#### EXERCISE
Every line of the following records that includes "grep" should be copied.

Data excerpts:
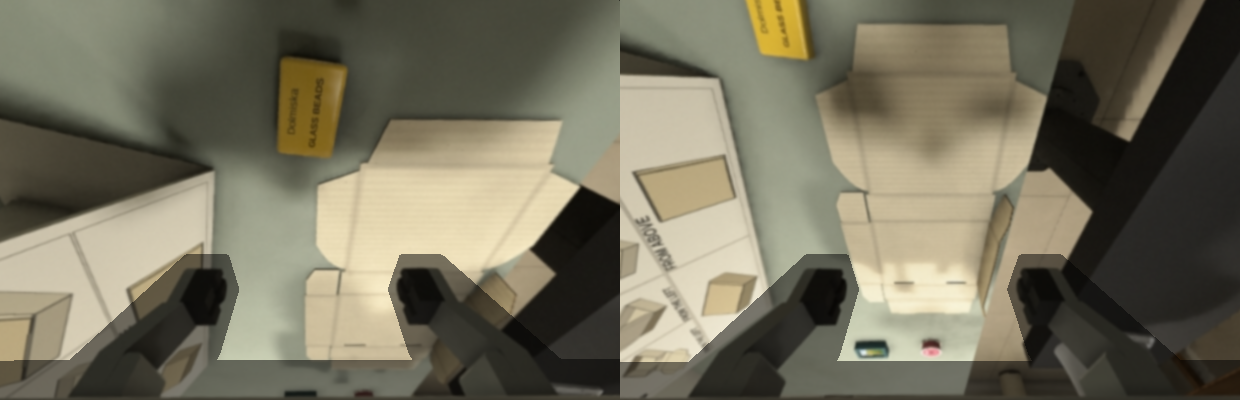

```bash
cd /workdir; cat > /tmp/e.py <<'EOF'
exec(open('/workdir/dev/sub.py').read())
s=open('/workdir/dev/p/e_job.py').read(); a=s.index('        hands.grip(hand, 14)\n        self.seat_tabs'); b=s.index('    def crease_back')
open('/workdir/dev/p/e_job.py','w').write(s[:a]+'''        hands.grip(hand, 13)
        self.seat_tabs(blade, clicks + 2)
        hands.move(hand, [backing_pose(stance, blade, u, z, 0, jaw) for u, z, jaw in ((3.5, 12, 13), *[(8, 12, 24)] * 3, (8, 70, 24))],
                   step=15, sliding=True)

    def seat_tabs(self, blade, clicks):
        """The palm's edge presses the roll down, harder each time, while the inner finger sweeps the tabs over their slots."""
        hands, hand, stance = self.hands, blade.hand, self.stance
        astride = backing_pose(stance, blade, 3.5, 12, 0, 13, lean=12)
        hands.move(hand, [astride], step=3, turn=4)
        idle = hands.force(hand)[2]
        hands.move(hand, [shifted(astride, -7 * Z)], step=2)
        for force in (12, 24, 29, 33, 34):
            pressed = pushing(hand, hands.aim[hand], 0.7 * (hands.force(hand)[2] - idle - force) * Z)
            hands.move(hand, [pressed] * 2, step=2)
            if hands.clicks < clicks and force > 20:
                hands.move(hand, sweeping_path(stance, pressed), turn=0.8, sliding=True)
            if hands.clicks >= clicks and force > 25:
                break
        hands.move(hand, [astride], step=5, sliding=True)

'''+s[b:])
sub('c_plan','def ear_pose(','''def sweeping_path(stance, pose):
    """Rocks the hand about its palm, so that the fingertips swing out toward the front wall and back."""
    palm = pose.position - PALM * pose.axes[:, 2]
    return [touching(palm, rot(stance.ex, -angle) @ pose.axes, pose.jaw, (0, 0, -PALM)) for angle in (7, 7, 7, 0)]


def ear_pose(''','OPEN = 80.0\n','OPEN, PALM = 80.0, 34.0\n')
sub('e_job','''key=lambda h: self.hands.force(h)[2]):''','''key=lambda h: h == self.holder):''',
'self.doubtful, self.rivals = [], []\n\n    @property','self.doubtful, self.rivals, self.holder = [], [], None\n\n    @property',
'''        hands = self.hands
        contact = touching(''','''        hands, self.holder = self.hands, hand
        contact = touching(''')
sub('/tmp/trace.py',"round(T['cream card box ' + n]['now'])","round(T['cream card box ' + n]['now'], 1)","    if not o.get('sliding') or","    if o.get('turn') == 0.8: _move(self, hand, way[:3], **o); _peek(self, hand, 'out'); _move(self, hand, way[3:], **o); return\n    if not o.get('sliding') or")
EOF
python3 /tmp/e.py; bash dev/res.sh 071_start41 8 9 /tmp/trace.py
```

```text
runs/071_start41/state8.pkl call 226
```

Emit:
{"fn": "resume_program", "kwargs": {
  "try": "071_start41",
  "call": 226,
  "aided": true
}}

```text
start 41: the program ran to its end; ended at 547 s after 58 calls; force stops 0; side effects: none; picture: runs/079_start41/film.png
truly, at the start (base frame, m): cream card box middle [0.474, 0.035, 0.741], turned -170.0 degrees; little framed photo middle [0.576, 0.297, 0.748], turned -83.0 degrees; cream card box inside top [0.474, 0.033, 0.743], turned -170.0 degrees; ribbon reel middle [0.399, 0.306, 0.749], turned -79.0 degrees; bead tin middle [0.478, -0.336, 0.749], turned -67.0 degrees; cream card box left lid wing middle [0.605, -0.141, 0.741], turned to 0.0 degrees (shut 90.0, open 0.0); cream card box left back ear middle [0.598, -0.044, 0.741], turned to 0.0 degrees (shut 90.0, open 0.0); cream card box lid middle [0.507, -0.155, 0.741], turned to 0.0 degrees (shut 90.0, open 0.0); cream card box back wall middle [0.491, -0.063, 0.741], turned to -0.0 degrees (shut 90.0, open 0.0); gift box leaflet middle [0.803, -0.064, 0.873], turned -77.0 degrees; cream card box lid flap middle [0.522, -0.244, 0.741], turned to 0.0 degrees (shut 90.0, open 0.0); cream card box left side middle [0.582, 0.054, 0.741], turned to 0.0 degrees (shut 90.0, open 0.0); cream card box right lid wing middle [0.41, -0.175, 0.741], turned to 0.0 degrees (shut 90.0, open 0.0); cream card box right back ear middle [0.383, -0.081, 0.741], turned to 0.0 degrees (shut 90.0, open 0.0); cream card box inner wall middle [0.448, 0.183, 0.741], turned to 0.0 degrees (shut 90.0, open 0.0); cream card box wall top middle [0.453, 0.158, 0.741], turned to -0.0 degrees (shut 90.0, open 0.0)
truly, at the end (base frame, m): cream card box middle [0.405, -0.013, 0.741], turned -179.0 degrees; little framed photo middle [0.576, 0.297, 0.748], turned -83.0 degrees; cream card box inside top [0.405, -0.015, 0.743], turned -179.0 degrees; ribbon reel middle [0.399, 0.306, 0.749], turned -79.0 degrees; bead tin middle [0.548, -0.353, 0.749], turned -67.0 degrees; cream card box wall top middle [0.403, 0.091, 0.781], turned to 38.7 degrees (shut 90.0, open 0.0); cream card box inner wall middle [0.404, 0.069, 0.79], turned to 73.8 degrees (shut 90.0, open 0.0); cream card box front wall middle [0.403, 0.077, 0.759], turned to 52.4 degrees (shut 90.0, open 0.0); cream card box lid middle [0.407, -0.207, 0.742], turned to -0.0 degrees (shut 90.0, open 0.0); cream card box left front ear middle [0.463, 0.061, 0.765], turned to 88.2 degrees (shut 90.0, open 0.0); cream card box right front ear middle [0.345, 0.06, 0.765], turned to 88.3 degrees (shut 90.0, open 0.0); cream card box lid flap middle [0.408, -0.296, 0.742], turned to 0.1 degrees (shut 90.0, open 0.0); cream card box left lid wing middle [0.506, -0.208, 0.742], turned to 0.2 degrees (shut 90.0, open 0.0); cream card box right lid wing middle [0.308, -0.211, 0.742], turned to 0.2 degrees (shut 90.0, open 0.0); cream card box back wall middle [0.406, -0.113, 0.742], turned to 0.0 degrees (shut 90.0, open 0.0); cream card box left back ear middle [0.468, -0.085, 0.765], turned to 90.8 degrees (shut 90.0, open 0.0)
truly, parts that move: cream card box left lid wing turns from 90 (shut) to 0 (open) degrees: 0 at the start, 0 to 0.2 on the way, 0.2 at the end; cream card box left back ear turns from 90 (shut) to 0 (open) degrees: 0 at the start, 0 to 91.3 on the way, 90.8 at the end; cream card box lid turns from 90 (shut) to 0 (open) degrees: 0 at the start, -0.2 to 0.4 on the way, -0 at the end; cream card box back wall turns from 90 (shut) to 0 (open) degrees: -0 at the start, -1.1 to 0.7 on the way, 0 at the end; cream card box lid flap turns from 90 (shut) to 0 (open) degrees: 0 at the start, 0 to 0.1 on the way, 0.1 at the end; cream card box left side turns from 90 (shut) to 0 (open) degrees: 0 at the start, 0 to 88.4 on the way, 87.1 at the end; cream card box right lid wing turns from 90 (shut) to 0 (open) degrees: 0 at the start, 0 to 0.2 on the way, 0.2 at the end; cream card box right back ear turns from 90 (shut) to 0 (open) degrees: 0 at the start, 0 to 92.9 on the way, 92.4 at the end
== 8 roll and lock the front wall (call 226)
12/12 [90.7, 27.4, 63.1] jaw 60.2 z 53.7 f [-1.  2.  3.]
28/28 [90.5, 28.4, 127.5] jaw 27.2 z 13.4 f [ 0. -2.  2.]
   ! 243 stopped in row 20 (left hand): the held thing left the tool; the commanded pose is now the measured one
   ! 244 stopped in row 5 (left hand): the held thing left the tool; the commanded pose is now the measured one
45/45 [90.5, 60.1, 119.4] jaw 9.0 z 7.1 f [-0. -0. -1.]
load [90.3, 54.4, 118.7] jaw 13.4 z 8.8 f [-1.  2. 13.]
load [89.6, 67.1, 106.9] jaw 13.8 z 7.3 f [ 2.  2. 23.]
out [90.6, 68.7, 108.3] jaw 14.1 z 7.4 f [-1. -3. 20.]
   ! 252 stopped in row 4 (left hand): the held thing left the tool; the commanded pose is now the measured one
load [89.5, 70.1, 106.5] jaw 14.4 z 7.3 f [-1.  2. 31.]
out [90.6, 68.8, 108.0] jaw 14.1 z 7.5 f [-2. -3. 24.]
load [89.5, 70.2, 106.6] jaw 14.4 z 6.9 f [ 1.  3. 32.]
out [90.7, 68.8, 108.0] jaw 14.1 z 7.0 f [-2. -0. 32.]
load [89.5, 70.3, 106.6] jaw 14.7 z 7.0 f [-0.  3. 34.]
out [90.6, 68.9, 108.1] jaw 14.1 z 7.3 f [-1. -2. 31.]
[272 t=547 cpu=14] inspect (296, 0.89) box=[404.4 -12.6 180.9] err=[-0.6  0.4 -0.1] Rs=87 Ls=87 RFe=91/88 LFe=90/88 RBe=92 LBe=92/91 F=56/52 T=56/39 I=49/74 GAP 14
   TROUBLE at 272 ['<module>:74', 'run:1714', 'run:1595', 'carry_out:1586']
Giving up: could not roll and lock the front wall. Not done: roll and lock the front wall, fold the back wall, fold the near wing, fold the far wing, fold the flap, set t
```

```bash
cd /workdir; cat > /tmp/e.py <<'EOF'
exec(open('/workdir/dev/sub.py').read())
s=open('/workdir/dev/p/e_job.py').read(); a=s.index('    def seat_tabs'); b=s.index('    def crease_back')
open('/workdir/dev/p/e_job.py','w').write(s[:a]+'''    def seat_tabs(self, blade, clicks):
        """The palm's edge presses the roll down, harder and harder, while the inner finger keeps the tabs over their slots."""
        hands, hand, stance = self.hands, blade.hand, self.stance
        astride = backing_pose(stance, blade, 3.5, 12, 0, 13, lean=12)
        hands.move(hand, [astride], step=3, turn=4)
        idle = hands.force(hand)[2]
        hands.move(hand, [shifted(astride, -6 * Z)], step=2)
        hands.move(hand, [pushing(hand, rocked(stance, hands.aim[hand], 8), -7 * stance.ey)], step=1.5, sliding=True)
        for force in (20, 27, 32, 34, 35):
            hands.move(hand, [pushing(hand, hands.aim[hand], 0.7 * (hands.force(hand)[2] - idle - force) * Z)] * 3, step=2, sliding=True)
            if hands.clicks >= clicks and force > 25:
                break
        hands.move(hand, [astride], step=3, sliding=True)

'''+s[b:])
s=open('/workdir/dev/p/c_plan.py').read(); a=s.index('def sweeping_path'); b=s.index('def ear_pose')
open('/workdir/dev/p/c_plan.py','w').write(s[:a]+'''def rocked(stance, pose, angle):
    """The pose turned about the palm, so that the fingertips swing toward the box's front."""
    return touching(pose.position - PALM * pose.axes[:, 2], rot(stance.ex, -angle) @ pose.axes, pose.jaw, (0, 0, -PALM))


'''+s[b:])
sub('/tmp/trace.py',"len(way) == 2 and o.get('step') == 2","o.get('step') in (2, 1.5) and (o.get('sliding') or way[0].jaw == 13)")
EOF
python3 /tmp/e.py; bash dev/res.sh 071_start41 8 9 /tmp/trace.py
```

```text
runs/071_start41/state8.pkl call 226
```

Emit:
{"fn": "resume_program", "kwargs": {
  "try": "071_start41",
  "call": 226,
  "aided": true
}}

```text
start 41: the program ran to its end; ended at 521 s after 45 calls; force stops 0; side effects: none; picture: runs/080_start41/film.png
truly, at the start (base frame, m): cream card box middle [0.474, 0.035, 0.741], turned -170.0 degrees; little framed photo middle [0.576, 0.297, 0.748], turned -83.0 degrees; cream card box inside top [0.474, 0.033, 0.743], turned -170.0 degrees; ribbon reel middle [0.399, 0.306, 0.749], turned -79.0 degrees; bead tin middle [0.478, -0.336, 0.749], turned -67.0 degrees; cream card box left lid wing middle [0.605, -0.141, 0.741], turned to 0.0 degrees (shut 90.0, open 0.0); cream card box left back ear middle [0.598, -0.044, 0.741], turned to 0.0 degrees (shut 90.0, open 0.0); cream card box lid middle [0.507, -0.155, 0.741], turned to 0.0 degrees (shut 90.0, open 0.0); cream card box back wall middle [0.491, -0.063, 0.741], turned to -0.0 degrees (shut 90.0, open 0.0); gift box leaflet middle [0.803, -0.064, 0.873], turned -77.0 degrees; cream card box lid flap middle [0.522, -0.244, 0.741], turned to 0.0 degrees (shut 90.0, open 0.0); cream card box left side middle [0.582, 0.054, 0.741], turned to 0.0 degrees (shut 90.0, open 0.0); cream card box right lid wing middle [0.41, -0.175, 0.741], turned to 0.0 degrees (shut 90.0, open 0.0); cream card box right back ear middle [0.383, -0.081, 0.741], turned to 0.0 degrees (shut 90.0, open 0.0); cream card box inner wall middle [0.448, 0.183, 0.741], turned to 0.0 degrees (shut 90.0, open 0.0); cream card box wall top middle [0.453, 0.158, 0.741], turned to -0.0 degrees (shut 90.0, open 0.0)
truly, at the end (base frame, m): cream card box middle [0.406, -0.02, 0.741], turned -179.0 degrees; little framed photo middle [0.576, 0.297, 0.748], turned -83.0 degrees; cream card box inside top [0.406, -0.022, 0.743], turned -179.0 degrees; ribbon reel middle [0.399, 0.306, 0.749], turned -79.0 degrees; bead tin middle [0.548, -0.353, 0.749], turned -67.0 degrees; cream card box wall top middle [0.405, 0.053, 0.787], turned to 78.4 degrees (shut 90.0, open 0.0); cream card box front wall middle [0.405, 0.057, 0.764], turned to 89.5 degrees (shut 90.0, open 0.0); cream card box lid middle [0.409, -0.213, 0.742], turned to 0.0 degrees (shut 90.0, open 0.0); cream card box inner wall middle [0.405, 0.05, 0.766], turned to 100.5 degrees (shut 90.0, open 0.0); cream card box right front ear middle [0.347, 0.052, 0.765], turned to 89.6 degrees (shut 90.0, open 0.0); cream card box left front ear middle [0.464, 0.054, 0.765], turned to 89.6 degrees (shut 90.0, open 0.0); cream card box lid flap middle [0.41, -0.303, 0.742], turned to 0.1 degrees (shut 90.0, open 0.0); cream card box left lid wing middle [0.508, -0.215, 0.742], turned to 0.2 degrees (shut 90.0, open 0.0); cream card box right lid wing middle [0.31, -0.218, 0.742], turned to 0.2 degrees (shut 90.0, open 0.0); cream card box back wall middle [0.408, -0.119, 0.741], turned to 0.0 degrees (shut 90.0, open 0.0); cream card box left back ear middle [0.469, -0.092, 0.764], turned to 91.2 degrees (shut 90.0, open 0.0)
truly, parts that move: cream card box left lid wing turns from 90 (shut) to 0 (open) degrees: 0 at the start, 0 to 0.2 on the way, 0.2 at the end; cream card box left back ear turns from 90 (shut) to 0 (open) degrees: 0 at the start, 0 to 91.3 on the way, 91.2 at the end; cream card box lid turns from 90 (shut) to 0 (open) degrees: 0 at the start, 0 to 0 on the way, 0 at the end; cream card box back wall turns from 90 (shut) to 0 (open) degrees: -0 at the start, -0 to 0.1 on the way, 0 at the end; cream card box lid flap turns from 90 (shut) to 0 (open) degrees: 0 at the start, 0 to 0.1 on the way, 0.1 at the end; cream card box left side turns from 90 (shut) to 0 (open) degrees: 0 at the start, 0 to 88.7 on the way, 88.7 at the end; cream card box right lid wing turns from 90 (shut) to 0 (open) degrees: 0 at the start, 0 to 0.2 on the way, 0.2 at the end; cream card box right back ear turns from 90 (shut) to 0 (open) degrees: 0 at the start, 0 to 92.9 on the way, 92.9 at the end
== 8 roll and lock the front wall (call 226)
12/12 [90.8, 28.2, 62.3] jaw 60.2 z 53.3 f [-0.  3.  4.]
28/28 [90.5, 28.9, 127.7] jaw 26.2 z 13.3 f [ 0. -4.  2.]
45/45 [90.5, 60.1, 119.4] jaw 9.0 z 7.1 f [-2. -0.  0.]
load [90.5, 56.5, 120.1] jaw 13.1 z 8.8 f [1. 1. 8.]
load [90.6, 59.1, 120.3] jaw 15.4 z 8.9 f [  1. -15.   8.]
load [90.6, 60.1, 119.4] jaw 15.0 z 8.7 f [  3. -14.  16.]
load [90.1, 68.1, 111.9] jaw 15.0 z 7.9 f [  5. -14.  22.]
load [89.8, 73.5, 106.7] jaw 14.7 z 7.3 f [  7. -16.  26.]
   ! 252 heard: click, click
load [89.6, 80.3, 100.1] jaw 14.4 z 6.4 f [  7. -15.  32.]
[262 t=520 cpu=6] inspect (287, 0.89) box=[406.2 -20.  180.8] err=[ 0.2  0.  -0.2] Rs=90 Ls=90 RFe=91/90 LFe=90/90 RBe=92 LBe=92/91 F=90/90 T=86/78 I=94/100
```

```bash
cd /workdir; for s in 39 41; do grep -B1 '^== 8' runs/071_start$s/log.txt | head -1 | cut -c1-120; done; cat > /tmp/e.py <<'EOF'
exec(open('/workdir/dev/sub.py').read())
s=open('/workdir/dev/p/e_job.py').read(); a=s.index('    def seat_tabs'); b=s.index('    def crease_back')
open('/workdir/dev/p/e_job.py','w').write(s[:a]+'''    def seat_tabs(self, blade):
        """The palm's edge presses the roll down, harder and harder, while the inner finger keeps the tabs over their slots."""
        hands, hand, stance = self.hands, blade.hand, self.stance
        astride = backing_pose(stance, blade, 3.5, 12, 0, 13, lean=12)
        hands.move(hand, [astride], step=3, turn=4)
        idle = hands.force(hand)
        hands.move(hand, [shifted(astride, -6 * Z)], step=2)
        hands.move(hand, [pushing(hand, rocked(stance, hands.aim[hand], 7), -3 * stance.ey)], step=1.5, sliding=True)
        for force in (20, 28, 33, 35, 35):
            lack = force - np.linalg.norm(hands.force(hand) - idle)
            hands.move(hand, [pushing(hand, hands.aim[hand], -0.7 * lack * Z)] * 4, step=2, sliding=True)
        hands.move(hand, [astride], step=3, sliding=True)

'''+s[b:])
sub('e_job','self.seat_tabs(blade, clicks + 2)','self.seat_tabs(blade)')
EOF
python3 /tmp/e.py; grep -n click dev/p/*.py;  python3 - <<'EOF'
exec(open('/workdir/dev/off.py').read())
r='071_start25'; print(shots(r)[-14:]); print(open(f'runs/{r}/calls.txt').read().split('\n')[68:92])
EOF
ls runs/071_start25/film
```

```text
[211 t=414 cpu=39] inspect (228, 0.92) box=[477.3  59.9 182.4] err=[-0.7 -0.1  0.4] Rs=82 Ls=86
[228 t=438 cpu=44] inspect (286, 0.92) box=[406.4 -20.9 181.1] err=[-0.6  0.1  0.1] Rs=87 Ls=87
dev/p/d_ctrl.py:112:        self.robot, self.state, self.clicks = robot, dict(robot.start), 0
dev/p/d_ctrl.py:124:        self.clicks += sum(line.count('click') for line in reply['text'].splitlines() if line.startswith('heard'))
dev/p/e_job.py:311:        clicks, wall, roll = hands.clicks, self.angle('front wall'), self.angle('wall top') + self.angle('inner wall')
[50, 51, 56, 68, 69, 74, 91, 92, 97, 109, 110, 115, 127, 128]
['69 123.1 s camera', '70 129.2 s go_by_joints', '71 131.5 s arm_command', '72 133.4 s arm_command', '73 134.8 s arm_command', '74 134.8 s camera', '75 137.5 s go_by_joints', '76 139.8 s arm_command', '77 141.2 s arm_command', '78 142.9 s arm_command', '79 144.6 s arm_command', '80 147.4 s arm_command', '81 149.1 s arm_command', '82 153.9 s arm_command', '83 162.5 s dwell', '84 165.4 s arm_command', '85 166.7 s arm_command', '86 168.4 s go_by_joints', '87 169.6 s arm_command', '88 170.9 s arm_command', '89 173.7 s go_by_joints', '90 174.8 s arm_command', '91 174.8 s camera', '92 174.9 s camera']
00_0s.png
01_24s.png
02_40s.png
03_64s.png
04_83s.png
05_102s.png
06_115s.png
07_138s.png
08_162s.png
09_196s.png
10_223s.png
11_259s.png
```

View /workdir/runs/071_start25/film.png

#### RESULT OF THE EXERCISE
cd /workdir; for s in 39 41; do grep -B1 '^== 8' runs/071_start$s/log.txt | head -1 | cut -c1-120; done; cat > /tmp/e.py <<'EOF'
python3 /tmp/e.py; grep -n click dev/p/*.py;  python3 - <<'EOF'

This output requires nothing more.